Warm up your kitchen with this irresistible Baked Winter Squash recipe, a perfect side dish for cozy nights or festive gatherings. Featuring versatile winter squash varieties like butternut, acorn, or delicata, this dish is roasted to perfection with a luscious glaze of olive oil, maple syrup, and aromatic cinnamon. Hints of fresh thyme elevate the earthy sweetness, while salt and black pepper add a gentle savory balance. The squash caramelizes beautifully, creating golden edges and tender bites that burst with flavor. Ready in just an hour, this easy, crowd-pleasing dish pairs wonderfully with roasted meats, seasonal salads, or grain bowls. Whether you're embracing fall flavors or looking for a hearty vegetarian option, this baked squash recipe hits all the right notes!
Preheat your oven to 400°F (200°C). Line a large baking sheet with parchment paper or lightly grease it.

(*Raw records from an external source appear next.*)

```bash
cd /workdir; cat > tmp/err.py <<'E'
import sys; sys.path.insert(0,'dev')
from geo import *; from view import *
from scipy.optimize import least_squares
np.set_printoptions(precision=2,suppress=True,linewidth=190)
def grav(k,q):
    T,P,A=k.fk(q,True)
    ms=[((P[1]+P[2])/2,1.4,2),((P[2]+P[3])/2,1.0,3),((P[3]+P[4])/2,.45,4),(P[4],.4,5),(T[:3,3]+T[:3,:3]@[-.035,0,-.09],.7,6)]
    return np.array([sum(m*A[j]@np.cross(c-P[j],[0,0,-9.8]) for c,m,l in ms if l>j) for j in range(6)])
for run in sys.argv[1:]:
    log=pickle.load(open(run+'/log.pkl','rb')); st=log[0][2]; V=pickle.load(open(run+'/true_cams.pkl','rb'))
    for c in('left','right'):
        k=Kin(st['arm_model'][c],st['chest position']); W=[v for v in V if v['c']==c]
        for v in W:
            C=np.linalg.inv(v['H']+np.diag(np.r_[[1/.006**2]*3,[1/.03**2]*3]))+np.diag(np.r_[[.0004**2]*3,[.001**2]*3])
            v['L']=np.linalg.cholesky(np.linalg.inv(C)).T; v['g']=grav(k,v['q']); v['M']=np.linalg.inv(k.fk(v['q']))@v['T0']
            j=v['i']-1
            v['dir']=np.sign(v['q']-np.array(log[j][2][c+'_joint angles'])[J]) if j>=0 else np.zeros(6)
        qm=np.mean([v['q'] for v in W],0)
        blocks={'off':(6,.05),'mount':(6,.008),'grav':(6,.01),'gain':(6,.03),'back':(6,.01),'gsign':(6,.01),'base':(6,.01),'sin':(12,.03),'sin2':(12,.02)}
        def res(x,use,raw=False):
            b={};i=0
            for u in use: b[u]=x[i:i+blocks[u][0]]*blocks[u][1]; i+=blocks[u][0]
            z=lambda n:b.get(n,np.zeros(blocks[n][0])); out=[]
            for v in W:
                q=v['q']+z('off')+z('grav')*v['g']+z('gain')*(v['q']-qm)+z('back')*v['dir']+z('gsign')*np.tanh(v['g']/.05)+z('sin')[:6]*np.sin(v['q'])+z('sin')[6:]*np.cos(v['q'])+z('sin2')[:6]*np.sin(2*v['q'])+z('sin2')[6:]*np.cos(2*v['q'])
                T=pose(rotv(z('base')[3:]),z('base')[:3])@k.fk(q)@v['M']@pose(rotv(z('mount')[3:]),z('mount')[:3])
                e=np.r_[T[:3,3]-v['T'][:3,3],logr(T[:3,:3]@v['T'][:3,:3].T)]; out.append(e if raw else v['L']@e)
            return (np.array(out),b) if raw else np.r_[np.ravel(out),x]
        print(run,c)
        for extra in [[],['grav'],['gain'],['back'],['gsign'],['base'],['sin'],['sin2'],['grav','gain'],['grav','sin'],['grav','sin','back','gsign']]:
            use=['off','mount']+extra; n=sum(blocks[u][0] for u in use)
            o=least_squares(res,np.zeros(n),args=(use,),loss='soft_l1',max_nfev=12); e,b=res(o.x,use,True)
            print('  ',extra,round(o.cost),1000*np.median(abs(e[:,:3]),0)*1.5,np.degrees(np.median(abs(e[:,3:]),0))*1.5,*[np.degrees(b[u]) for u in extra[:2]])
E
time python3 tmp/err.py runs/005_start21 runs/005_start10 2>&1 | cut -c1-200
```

Wash and dry the winter squash. Slice each squash in half lengthwise and scoop out the seeds using a spoon. If using delicata squash, you can leave the skin on. For butternut or acorn squash, you may choose to peel it if preferred.
Cut the squash into 1-inch thick slices or chunks for even cooking.
In a large mixing bowl, combine the olive oil, maple syrup, ground cinnamon, salt, and black pepper. If desired, add the fresh thyme for extra flavor.
Add the squash pieces to the bowl and toss until they are evenly coated with the mixture.
Spread the coated squash onto the prepared baking sheet in a single layer, making sure not to overcrowd them.
Bake in the preheated oven for 40-45 minutes, flipping the pieces halfway through, until the squash is tender and caramelized around the edges.
Remove from the oven and let cool for a few minutes before serving. Enjoy your baked winter squash as a side dish, salad topping, or a comforting main course!
Calories |
677 | ||
|---|---|---|---|
% Daily Value* |
|||
| Total Fat | 28.8 g | 37% | |
| Saturated Fat | 4.5 g | 22% | |
| Polyunsaturated Fat | 2.7 g | ||
| Cholesterol | 0 mg | 0% | |
| Sodium | 1215 mg | 53% | |
| Total Carbohydrate | 113.9 g | 41% | |
| Dietary Fiber | 26.6 g | 95% | |
| Total Sugars | 42.1 g | ||
| Protein | 7.1 g | 14% | |
| Vitamin D | 0.0 mcg | 0% | |
| Calcium | 344 mg | 26% | |
| Iron | 5.2 mg | 29% | |
| Potassium | 2285 mg | 49% | |
*The % Daily Value tells you how much a nutrient in a serving of food contributes to a daily diet. 2,000 calories a day is used for general nutrition advice.